In the fourth chapter, Sulovsky turns to the supposedly imperial saints’ cults of the 1160s: the Three Kings and Saint Charlemagne. The chapter demonstrates that the cult of the Magi was unconnected to the emperor. Rather, the agency of Rainald of Dassel in bringing the Magi to Cologne was related to his personal suffering from the Milanese while he was imperial legate in their city on the eve of Epiphany (= Three Kings’ Day). As this was liturgically already the vigils of Epiphany, and as Rainald was trapped in the imperial palace next to the saintly bodies before he barely escaped, he translated the Magi to honour his protectors. This debunks the Kulturkampf-inspired theory that the purpose of worshipping the holy kings who adored Christ long before the apostles were called would help achieve a sacral independence of the Empire from the Papacy. On the other hand, the cult of Saint Charlemagne is shown to have been accepted at the imperial court as a part of a plan to mend the Alexandrine schism by launching an Anglo-Franco-German crusade, which was thought of as an imitation of Charlemagne’s exploits in the east.
The penultimate chapter is about the reliquary shrine of Saint Charlemagne known as the Karlsschrein. It explores both the political and the religious significance of the monument and how the local convent, the city and the imperial court all participated in its making. By delving deep into the history of Aachen and its surrounding region, the ex-Kingdom of Lotharingia, Sulovsky shows how every single inconsistency was deliberately chosen to make a political or religious point. Thus, where previous scholars only focused on the major figures on the shrine, this book presents dozens of overlooked depictions both of symbolic animals and of humans, including representations of the local community.
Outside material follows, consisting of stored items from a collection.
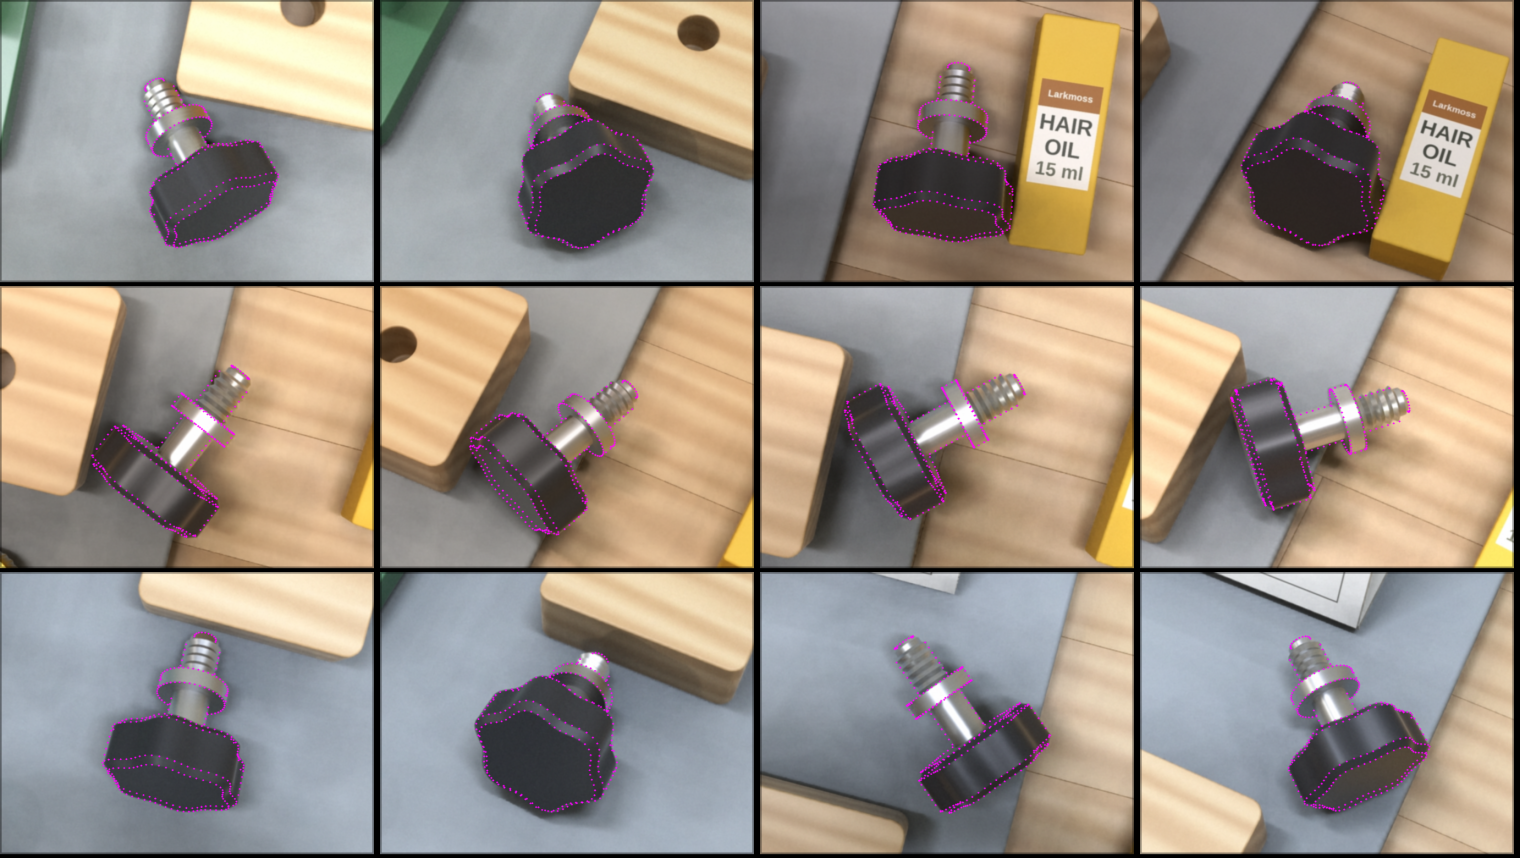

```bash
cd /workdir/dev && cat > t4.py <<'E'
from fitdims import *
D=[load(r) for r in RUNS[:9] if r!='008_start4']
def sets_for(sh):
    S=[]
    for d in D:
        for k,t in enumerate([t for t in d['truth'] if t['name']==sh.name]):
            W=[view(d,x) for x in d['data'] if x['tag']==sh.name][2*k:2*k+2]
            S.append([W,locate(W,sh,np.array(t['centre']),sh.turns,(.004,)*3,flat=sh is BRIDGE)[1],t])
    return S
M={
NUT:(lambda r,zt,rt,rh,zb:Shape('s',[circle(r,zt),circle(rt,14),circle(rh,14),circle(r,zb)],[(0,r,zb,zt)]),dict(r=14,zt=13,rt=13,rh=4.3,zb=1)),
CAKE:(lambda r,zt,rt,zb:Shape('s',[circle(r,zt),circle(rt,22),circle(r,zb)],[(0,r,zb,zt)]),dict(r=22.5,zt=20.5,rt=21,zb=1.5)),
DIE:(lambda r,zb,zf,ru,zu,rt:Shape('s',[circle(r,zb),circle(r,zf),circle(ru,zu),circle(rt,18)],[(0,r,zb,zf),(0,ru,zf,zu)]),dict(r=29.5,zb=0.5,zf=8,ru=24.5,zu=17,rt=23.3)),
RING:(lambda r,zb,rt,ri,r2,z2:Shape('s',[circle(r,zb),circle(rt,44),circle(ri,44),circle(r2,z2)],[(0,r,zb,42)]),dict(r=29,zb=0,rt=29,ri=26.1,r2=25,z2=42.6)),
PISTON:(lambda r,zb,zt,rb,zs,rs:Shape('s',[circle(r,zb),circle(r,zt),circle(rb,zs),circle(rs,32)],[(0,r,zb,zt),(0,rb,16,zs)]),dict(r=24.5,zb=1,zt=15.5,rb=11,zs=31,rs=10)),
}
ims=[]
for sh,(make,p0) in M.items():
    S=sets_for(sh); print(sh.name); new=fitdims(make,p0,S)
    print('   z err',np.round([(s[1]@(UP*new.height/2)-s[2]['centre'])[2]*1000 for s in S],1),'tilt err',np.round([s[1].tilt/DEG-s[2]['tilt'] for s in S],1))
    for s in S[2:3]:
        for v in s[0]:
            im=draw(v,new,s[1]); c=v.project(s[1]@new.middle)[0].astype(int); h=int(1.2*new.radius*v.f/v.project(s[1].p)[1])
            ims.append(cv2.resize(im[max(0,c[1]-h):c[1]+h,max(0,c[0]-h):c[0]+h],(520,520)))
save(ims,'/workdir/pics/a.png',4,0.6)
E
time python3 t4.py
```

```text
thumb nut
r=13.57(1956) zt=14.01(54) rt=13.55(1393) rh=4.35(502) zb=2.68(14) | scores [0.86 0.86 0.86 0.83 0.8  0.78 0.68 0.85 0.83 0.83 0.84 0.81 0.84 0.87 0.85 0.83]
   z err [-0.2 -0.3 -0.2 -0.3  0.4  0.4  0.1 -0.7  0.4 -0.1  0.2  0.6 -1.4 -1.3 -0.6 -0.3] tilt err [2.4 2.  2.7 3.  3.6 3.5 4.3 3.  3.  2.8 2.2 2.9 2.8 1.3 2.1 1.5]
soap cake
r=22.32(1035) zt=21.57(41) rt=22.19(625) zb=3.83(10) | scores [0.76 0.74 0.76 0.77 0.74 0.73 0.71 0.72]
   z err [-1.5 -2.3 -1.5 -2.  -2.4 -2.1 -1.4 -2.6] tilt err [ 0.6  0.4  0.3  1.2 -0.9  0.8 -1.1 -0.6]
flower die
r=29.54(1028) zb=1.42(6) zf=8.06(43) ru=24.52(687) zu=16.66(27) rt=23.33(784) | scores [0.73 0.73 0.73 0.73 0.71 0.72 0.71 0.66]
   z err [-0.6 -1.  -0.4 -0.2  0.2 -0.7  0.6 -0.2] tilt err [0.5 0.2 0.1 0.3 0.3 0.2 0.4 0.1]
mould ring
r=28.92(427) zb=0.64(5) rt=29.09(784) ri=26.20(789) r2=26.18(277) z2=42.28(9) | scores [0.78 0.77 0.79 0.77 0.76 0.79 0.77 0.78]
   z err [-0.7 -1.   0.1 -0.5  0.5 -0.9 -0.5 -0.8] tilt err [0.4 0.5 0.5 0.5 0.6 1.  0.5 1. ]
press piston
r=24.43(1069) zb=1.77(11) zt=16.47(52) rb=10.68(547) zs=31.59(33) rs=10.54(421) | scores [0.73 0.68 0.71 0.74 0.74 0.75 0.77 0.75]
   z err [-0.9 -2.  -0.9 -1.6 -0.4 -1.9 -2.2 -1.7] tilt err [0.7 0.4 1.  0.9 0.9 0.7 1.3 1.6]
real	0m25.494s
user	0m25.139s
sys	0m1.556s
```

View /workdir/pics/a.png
Moreover, where scholars struggled to find an exact purpose for the shrine’s appearance, the author makes it clear that the papal–imperial negotiations for the introduction of hereditary monarchy served as the foundation for the new vision of the Holy Roman Empire. Indeed, the Karlsschrein is shown to refer not only to Charlemagne’s foundation of the city and church of Aachen, and also of the Empire, but to the centuries-long papal–imperial alliance.